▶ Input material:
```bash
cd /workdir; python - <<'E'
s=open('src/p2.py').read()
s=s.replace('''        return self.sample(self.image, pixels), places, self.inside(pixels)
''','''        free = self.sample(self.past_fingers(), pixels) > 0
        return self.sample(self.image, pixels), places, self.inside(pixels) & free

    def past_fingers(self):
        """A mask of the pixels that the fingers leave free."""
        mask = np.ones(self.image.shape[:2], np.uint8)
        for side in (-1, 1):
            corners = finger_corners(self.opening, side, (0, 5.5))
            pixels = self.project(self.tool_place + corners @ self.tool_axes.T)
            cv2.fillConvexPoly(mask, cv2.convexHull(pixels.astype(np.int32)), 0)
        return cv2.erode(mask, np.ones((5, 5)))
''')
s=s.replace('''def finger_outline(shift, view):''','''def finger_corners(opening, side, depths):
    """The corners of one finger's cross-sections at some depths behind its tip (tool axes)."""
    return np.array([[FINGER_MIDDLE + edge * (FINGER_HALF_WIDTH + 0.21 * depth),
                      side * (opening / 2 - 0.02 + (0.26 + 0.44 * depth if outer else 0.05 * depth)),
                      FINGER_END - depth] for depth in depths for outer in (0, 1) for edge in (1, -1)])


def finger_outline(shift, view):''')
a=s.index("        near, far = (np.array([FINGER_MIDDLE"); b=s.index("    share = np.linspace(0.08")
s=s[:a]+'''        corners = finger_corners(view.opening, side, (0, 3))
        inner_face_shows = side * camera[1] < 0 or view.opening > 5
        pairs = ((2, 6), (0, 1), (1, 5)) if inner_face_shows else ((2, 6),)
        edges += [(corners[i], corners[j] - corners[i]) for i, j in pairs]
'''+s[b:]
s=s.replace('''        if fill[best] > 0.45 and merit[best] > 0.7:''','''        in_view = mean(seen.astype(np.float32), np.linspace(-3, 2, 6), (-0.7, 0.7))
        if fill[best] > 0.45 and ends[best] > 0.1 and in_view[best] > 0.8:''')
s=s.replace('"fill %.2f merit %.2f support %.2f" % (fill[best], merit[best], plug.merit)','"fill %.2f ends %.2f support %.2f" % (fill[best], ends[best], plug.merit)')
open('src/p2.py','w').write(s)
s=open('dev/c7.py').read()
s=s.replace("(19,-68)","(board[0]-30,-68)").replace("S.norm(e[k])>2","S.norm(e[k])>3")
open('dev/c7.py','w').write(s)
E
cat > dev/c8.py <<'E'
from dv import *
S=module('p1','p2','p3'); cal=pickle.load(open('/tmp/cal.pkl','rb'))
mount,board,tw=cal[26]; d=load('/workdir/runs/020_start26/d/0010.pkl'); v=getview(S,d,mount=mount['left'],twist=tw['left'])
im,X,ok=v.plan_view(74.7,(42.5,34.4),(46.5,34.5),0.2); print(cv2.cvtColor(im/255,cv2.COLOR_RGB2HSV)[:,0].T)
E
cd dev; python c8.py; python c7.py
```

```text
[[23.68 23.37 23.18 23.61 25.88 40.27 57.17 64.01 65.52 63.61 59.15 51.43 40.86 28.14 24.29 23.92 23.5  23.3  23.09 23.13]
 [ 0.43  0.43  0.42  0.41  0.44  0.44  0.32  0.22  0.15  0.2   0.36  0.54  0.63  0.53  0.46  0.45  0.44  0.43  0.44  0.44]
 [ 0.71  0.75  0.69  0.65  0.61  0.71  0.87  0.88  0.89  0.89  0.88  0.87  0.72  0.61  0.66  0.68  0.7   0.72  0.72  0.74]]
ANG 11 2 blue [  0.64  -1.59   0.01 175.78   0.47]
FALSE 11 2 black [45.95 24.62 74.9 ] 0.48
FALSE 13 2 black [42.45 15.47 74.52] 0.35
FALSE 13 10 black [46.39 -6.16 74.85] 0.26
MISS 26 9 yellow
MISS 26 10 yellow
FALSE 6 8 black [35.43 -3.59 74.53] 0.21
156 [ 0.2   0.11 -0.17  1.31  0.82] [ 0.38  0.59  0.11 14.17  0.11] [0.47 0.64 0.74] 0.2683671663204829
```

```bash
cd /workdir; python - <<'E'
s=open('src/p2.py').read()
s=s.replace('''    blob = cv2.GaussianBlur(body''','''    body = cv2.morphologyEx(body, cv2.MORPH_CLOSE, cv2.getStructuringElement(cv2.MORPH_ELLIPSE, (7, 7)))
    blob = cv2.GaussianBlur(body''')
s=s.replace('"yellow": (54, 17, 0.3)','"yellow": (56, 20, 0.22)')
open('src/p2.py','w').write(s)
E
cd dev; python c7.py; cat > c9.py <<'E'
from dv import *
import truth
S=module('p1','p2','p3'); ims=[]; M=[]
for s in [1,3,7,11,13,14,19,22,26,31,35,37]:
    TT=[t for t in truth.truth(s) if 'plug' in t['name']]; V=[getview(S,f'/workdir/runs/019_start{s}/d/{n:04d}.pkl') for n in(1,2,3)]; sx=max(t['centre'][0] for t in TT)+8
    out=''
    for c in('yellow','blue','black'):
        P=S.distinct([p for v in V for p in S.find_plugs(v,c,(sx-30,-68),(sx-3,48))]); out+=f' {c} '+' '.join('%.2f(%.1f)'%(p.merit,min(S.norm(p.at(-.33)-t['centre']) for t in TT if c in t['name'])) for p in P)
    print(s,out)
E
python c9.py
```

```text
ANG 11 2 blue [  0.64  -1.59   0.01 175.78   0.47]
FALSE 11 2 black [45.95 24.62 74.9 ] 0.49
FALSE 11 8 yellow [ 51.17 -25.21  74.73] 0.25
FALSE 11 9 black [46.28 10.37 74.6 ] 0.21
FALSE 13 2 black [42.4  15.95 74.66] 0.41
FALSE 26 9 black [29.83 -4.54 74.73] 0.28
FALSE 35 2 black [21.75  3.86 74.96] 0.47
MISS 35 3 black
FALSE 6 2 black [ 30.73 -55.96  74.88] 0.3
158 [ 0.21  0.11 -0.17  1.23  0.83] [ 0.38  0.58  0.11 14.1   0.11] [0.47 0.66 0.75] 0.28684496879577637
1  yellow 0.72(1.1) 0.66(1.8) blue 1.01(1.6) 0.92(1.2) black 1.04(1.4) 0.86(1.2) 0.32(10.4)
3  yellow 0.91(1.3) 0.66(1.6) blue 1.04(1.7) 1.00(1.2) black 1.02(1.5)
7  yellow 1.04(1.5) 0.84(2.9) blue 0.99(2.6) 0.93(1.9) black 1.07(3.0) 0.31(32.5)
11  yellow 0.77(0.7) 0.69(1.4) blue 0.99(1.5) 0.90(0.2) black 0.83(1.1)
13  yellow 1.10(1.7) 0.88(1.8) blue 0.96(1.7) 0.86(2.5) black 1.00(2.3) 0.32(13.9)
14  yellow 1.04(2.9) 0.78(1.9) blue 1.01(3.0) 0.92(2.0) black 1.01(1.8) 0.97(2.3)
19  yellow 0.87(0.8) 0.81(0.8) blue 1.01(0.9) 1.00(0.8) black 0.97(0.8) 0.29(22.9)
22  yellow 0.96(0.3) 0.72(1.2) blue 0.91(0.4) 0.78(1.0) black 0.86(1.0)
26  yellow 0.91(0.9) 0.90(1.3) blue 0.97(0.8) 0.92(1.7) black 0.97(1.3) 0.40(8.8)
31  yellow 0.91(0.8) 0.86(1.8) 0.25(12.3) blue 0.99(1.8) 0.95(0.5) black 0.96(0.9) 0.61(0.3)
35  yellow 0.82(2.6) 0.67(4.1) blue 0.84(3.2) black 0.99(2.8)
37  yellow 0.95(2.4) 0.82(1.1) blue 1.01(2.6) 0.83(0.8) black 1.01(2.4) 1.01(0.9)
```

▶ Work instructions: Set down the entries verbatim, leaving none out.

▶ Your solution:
```bash
cd /workdir; python - <<'E'
s=open('src/p2.py').read()
s=s.replace('''        return self.sample(self.image, pixels), places, self.inside(pixels)
''','''        free = self.sample(self.past_fingers(), pixels) > 0
        return self.sample(self.image, pixels), places, self.inside(pixels) & free

    def past_fingers(self):
        """A mask of the pixels that the fingers leave free."""
        mask = np.ones(self.image.shape[:2], np.uint8)
        for side in (-1, 1):
            corners = finger_corners(self.opening, side, (0, 5.5))
            pixels = self.project(self.tool_place + corners @ self.tool_axes.T)
            cv2.fillConvexPoly(mask, cv2.convexHull(pixels.astype(np.int32)), 0)
        return cv2.erode(mask, np.ones((5, 5)))
''')
s=s.replace('''def finger_outline(shift, view):''','''def finger_corners(opening, side, depths):
    """The corners of one finger's cross-sections at some depths behind its tip (tool axes)."""
    return np.array([[FINGER_MIDDLE + edge * (FINGER_HALF_WIDTH + 0.21 * depth),
                      side * (opening / 2 - 0.02 + (0.26 + 0.44 * depth if outer else 0.05 * depth)),
                      FINGER_END - depth] for depth in depths for outer in (0, 1) for edge in (1, -1)])


def finger_outline(shift, view):''')
a=s.index("        near, far = (np.array([FINGER_MIDDLE"); b=s.index("    share = np.linspace(0.08")
s=s[:a]+'''        corners = finger_corners(view.opening, side, (0, 3))
        inner_face_shows = side * camera[1] < 0 or view.opening > 5
        pairs = ((2, 6), (0, 1), (1, 5)) if inner_face_shows else ((2, 6),)
        edges += [(corners[i], corners[j] - corners[i]) for i, j in pairs]
'''+s[b:]
s=s.replace('''        if fill[best] > 0.45 and merit[best] > 0.7:''','''        in_view = mean(seen.astype(np.float32), np.linspace(-3, 2, 6), (-0.7, 0.7))
        if fill[best] > 0.45 and ends[best] > 0.1 and in_view[best] > 0.8:''')
s=s.replace('"fill %.2f merit %.2f support %.2f" % (fill[best], merit[best], plug.merit)','"fill %.2f ends %.2f support %.2f" % (fill[best], ends[best], plug.merit)')
open('src/p2.py','w').write(s)
s=open('dev/c7.py').read()
s=s.replace("(19,-68)","(board[0]-30,-68)").replace("S.norm(e[k])>2","S.norm(e[k])>3")
open('dev/c7.py','w').write(s)
E
cat > dev/c8.py <<'E'
from dv import *
S=module('p1','p2','p3'); cal=pickle.load(open('/tmp/cal.pkl','rb'))
mount,board,tw=cal[26]; d=load('/workdir/runs/020_start26/d/0010.pkl'); v=getview(S,d,mount=mount['left'],twist=tw['left'])
im,X,ok=v.plan_view(74.7,(42.5,34.4),(46.5,34.5),0.2); print(cv2.cvtColor(im/255,cv2.COLOR_RGB2HSV)[:,0].T)
E
cd dev; python c8.py; python c7.py
```

```text
[[23.68 23.37 23.18 23.61 25.88 40.27 57.17 64.01 65.52 63.61 59.15 51.43 40.86 28.14 24.29 23.92 23.5  23.3  23.09 23.13]
 [ 0.43  0.43  0.42  0.41  0.44  0.44  0.32  0.22  0.15  0.2   0.36  0.54  0.63  0.53  0.46  0.45  0.44  0.43  0.44  0.44]
 [ 0.71  0.75  0.69  0.65  0.61  0.71  0.87  0.88  0.89  0.89  0.88  0.87  0.72  0.61  0.66  0.68  0.7   0.72  0.72  0.74]]
ANG 11 2 blue [  0.64  -1.59   0.01 175.78   0.47]
FALSE 11 2 black [45.95 24.62 74.9 ] 0.48
FALSE 13 2 black [42.45 15.47 74.52] 0.35
FALSE 13 10 black [46.39 -6.16 74.85] 0.26
MISS 26 9 yellow
MISS 26 10 yellow
FALSE 6 8 black [35.43 -3.59 74.53] 0.21
156 [ 0.2   0.11 -0.17  1.31  0.82] [ 0.38  0.59  0.11 14.17  0.11] [0.47 0.64 0.74] 0.2683671663204829
```

```bash
cd /workdir; python - <<'E'
s=open('src/p2.py').read()
s=s.replace('''    blob = cv2.GaussianBlur(body''','''    body = cv2.morphologyEx(body, cv2.MORPH_CLOSE, cv2.getStructuringElement(cv2.MORPH_ELLIPSE, (7, 7)))
    blob = cv2.GaussianBlur(body''')
s=s.replace('"yellow": (54, 17, 0.3)','"yellow": (56, 20, 0.22)')
open('src/p2.py','w').write(s)
E
cd dev; python c7.py; cat > c9.py <<'E'
from dv import *
import truth
S=module('p1','p2','p3'); ims=[]; M=[]
for s in [1,3,7,11,13,14,19,22,26,31,35,37]:
    TT=[t for t in truth.truth(s) if 'plug' in t['name']]; V=[getview(S,f'/workdir/runs/019_start{s}/d/{n:04d}.pkl') for n in(1,2,3)]; sx=max(t['centre'][0] for t in TT)+8
    out=''
    for c in('yellow','blue','black'):
        P=S.distinct([p for v in V for p in S.find_plugs(v,c,(sx-30,-68),(sx-3,48))]); out+=f' {c} '+' '.join('%.2f(%.1f)'%(p.merit,min(S.norm(p.at(-.33)-t['centre']) for t in TT if c in t['name'])) for p in P)
    print(s,out)
E
python c9.py
```

```text
ANG 11 2 blue [  0.64  -1.59   0.01 175.78   0.47]
FALSE 11 2 black [45.95 24.62 74.9 ] 0.49
FALSE 11 8 yellow [ 51.17 -25.21  74.73] 0.25
FALSE 11 9 black [46.28 10.37 74.6 ] 0.21
FALSE 13 2 black [42.4  15.95 74.66] 0.41
FALSE 26 9 black [29.83 -4.54 74.73] 0.28
FALSE 35 2 black [21.75  3.86 74.96] 0.47
MISS 35 3 black
FALSE 6 2 black [ 30.73 -55.96  74.88] 0.3
158 [ 0.21  0.11 -0.17  1.23  0.83] [ 0.38  0.58  0.11 14.1   0.11] [0.47 0.66 0.75] 0.28684496879577637
1  yellow 0.72(1.1) 0.66(1.8) blue 1.01(1.6) 0.92(1.2) black 1.04(1.4) 0.86(1.2) 0.32(10.4)
3  yellow 0.91(1.3) 0.66(1.6) blue 1.04(1.7) 1.00(1.2) black 1.02(1.5)
7  yellow 1.04(1.5) 0.84(2.9) blue 0.99(2.6) 0.93(1.9) black 1.07(3.0) 0.31(32.5)
11  yellow 0.77(0.7) 0.69(1.4) blue 0.99(1.5) 0.90(0.2) black 0.83(1.1)
13  yellow 1.10(1.7) 0.88(1.8) blue 0.96(1.7) 0.86(2.5) black 1.00(2.3) 0.32(13.9)
14  yellow 1.04(2.9) 0.78(1.9) blue 1.01(3.0) 0.92(2.0) black 1.01(1.8) 0.97(2.3)
19  yellow 0.87(0.8) 0.81(0.8) blue 1.01(0.9) 1.00(0.8) black 0.97(0.8) 0.29(22.9)
22  yellow 0.96(0.3) 0.72(1.2) blue 0.91(0.4) 0.78(1.0) black 0.86(1.0)
26  yellow 0.91(0.9) 0.90(1.3) blue 0.97(0.8) 0.92(1.7) black 0.97(1.3) 0.40(8.8)
31  yellow 0.91(0.8) 0.86(1.8) 0.25(12.3) blue 0.99(1.8) 0.95(0.5) black 0.96(0.9) 0.61(0.3)
35  yellow 0.82(2.6) 0.67(4.1) blue 0.84(3.2) black 0.99(2.8)
37  yellow 0.95(2.4) 0.82(1.1) blue 1.01(2.6) 0.83(0.8) black 1.01(2.4) 1.01(0.9)
```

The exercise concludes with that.